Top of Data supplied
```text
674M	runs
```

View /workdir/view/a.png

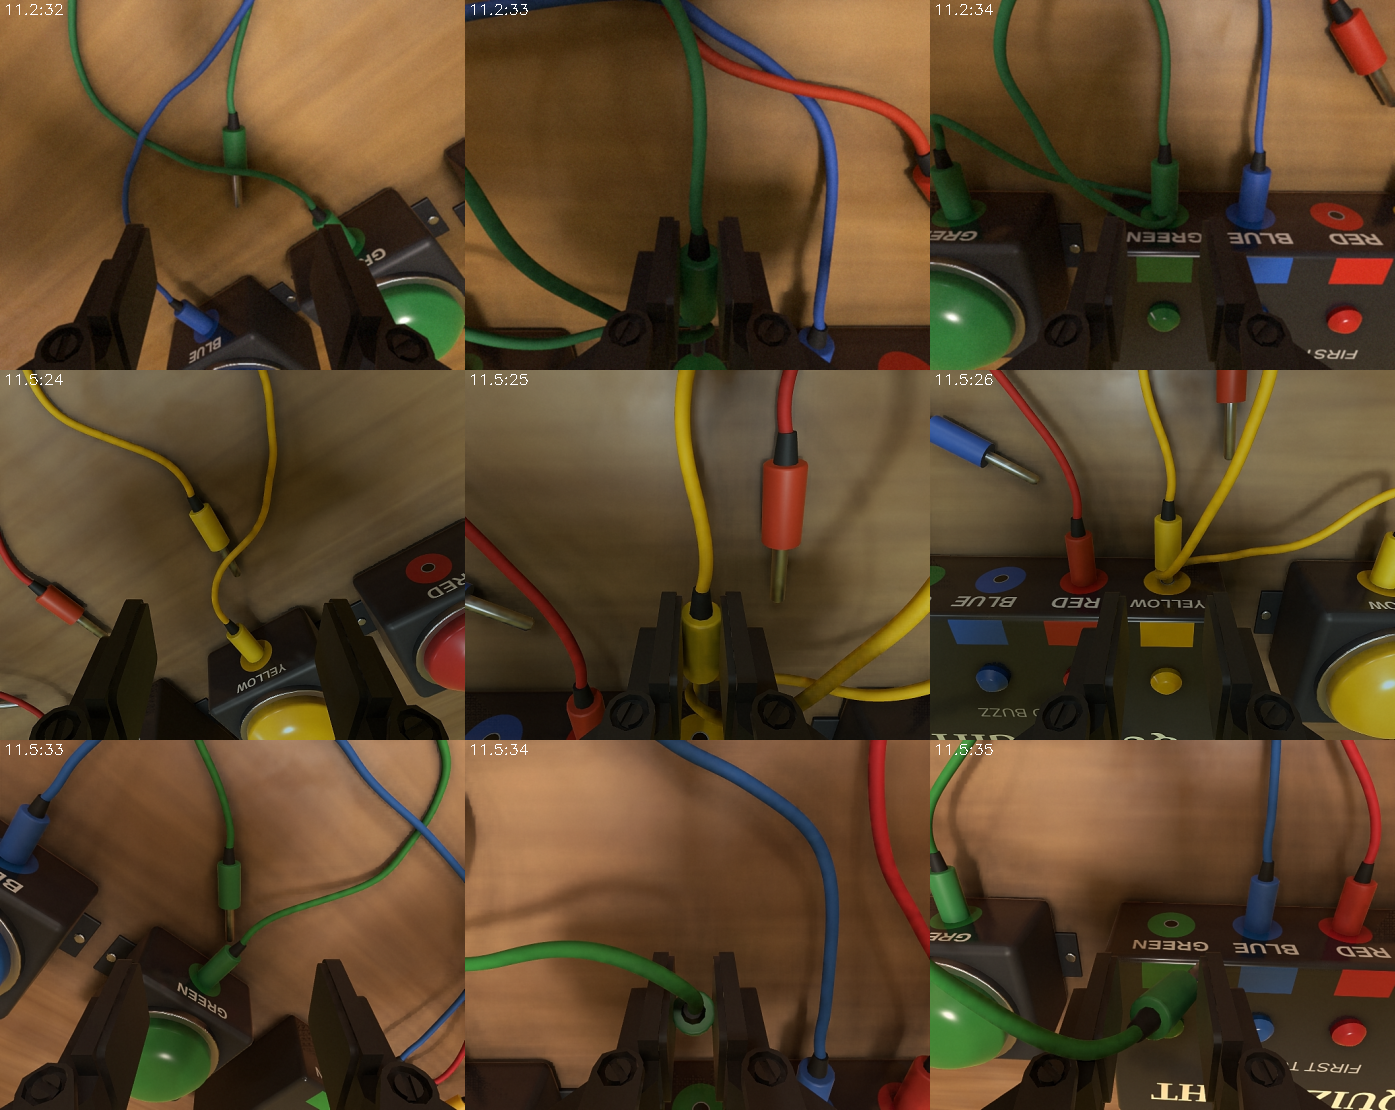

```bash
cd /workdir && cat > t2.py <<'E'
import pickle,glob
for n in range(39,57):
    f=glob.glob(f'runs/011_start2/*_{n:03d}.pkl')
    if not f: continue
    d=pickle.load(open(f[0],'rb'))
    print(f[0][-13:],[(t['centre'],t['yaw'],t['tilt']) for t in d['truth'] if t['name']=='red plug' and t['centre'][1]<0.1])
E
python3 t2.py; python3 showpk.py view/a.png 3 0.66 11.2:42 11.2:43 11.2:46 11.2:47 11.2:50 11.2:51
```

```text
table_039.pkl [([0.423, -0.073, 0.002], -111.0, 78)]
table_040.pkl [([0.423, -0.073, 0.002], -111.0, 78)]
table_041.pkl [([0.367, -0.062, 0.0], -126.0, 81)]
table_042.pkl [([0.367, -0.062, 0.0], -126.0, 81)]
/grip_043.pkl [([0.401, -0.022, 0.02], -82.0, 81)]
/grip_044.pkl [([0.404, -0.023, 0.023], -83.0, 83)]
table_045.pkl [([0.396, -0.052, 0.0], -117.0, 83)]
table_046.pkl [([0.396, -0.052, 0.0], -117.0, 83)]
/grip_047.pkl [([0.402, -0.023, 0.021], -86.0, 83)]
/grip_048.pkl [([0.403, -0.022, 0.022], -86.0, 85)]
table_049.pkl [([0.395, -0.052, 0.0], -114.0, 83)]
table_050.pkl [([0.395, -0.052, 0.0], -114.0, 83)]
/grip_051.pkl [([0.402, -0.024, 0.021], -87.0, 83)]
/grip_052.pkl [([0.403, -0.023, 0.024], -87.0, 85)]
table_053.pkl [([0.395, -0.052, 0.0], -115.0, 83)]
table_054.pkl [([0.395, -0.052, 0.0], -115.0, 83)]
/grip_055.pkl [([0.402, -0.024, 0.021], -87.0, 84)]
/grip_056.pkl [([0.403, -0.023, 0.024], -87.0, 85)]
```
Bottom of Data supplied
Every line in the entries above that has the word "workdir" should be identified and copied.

View /workdir/view/a.png
cd /workdir && cat > t2.py <<'E'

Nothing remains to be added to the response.